El bautismo de Jacko
Caminaba a media tarde por Midtown Manhattan y el nombre de Michael Jackson llegó varias veces a mis oídos. Al rato, un amigo me dijo que acababa de escuchar en las calles del Soho que Jackson había muerto. Pero, ¿quién podía creérselo? Hacía tantos años que la presencia pública del cantante se había deslizado hacia una patológica excentricidad que morirse era, en su caso, una fatalidad que le puede ocurrir a cualquier individuo corriente.
Nueva York no es Los Ángeles, aquí los ricos son, sin duda, tan locos como los de la Costa Oeste pero más discretos. Dentro de la particular sociología neoyorquina que, con los años, una cree captar, la extravagancia de Jackson, tan refractaria al contacto con otros seres humanos, poco tenía que ver con los extravagantes neoyorquinos que, millonarios o no, se mezclan con cualquiera en cualquier esquina. Pero la muerte hace brillar la esencia y, al margen de que a Jackson se le considerara el loco de atar que agitaba bebés por la ventana, se sometía a operaciones quirúrgicas que desfiguraban su rostro y vivía en un parque de atracciones, hay algo que cualquier estadounidense respeta, sea del Medio Oeste, de California o de esta ciudad única que es Nueva York: el ritmo. El ritmo es un don al que se rinde el músico, el presidente y el hombre de la calle. América es el ritmo. Y Jackson estaba sobrado de él. Así que cuando finalmente se confirmó que el más pequeño de los Jackson Five había muerto de un paro cardíaco, decenas de espontáneos se arremolinaron bajo las pantallas gigantes de Times Square en las que se proyectaban imágenes de sus videoclips más memorables; otros ciudadanos, dispuestos a hacerle un duelo más profundo, hicieron cola a las puertas del teatro Apolo, en el corazón de Harlem, para que quedara constancia de que uno de los suyos había muerto.

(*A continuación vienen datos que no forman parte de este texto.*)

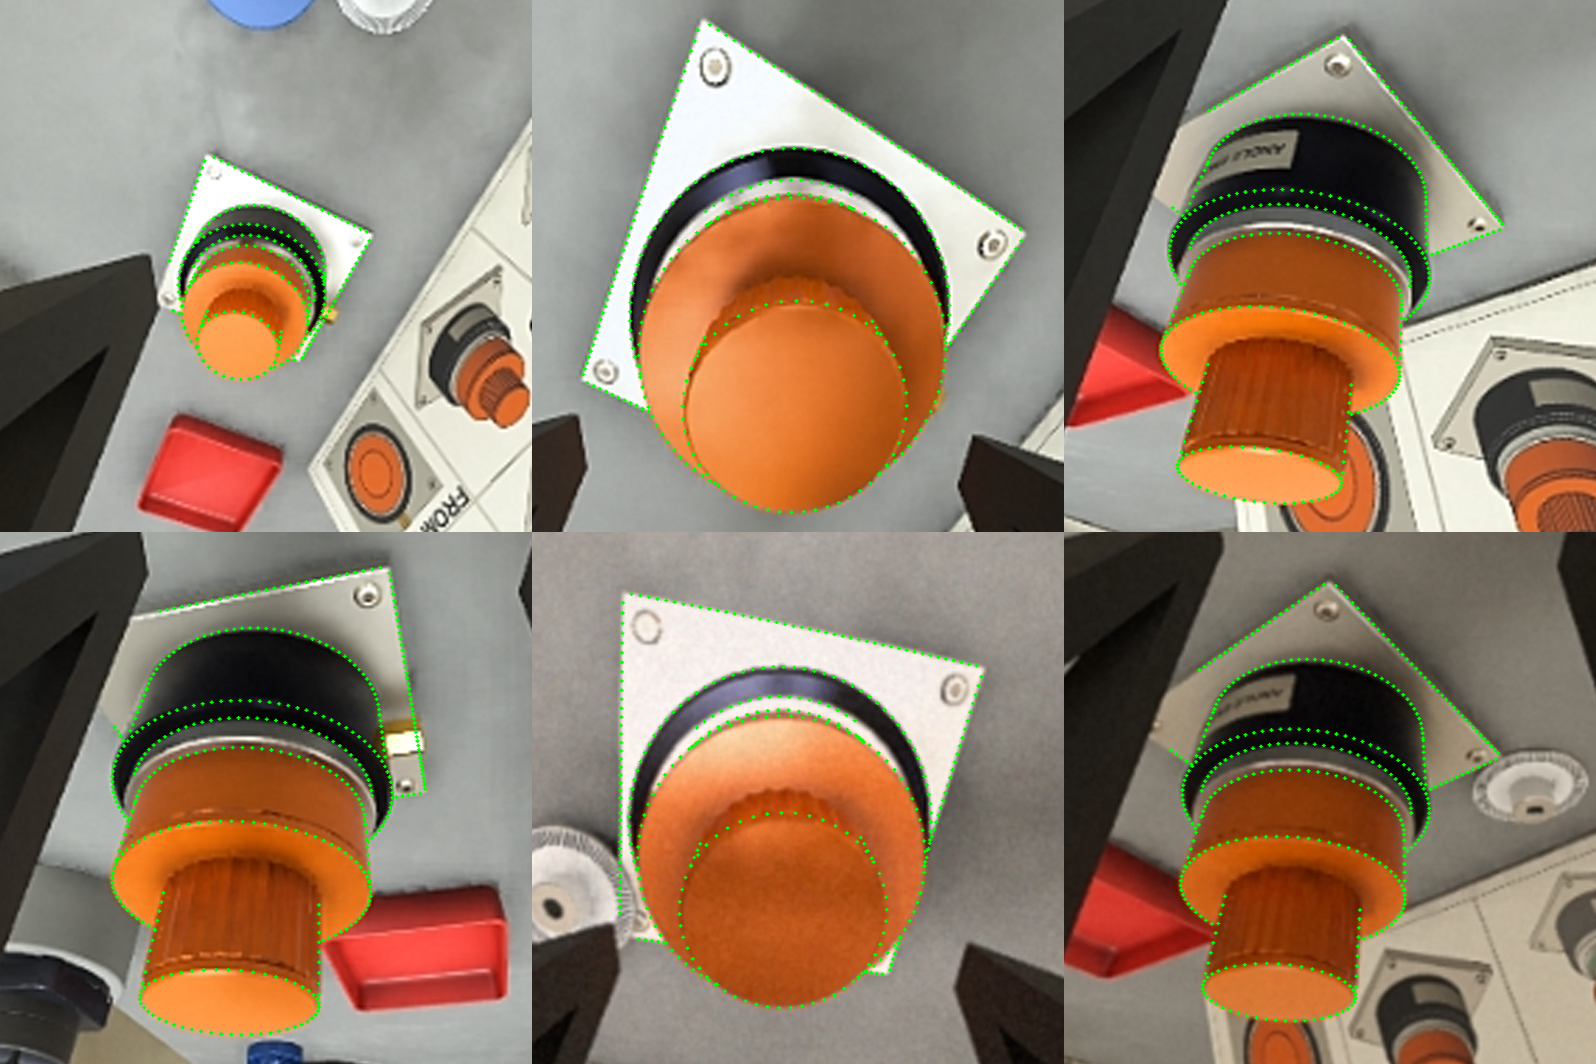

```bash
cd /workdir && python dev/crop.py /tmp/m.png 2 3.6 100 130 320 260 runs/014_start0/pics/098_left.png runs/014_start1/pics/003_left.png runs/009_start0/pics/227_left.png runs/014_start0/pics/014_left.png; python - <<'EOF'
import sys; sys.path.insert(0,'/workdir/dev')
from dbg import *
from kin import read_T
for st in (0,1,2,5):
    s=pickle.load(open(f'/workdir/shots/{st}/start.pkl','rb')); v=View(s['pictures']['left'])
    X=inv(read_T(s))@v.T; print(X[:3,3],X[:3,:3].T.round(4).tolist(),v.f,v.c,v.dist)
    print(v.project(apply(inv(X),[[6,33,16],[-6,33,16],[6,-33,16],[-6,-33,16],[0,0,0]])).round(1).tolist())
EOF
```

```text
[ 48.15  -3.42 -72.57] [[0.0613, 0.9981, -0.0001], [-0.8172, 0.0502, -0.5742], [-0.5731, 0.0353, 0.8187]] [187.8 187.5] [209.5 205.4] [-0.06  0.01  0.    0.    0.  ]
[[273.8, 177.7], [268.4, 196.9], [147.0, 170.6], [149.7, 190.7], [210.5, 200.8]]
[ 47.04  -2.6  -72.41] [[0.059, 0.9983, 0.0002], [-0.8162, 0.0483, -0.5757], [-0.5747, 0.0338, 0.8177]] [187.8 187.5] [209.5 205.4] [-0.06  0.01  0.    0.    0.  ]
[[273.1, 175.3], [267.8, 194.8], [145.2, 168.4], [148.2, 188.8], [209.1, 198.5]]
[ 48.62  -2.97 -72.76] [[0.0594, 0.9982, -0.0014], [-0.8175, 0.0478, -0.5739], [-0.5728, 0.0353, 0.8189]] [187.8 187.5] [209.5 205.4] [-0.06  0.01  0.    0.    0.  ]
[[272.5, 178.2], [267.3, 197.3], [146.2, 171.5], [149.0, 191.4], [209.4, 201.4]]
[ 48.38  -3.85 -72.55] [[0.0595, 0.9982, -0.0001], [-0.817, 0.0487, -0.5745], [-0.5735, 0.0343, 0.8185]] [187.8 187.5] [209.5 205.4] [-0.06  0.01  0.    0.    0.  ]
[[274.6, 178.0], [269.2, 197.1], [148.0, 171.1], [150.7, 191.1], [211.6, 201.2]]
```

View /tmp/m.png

Ayer Harlem le perdonó su nariz operada, su ridículo pelo alisado
La muerte pone las cosas en su sitio: Michael Jackson era negro. A pesar de la renuncia pública a su nariz africana y de sus esfuerzos por aclararse la piel (no he llegado a saber nunca si se trataba de una enfermedad o una manía), Jackson era negro. Y los negros hacen suyos a sus muertos. Harlem le rindió un homenaje en el teatro donde se convirtieron en celebridades los negros del jazz en los tiempos en los que se les tenía prohibido tocar o cantar en lugares de blancos. De ahí que esa despedida popular en el templo de la música negra tuviera un carácter más de recibimiento que de adiós definitivo. A la hora de recapitular sus fallos y sus aciertos lo que queda es la música y la música aquí es sagrada.
Jackson era negro. Segregar la música por razas es injusto e inapropiado pero no se trata de razas, hay que explicarlo, sino de cultura, de cultura negra, y ésa es la que mamó el pequeño de los Jackson Five. Tienen razón los que dicen que antes hubo otros, que Jackson fue más mediático pero que no se puede obviar a James Brown; tiene razón Diego A. Manrique al afirmar que fue el gran aglutinador de las distintas corrientes del pop. Pero eso no le resta mérito. Su capacidad de conectar con el ritmo interior del pueblo, su habilidad para hacer bailar a la gente, para inventarse una coreografía que está ya interiorizada por todos los ciudadanos americanos (y del mundo), su maestría en hacer música popular, esa música que tiene la cualidad de metérsete dentro, como si te la tragaras, es indudable.
Ayer Harlem le perdonó su wonderland, su nariz operada, su ridículo pelo alisado, la falta de empatía que tenía con el público que le había alzado. Le perdonó sus bobadas de rico desequilibrado, caprichoso, tan alejado de su origen humilde, tan distinto de esa otra estrella memorable que es Stevie Wonder. Ayer el Apollo, que tiene algo más de templo que de teatro, celebró un bautizo más que un entierro. Bautizaban a Jacko, ese chico tanto tiempo perdido en el universo de las celebridades desequilibradas.
Jacko, que, irónicamente, rima con Wacko, el insulto más apropiado para él y el más ofensivo: loco de atar.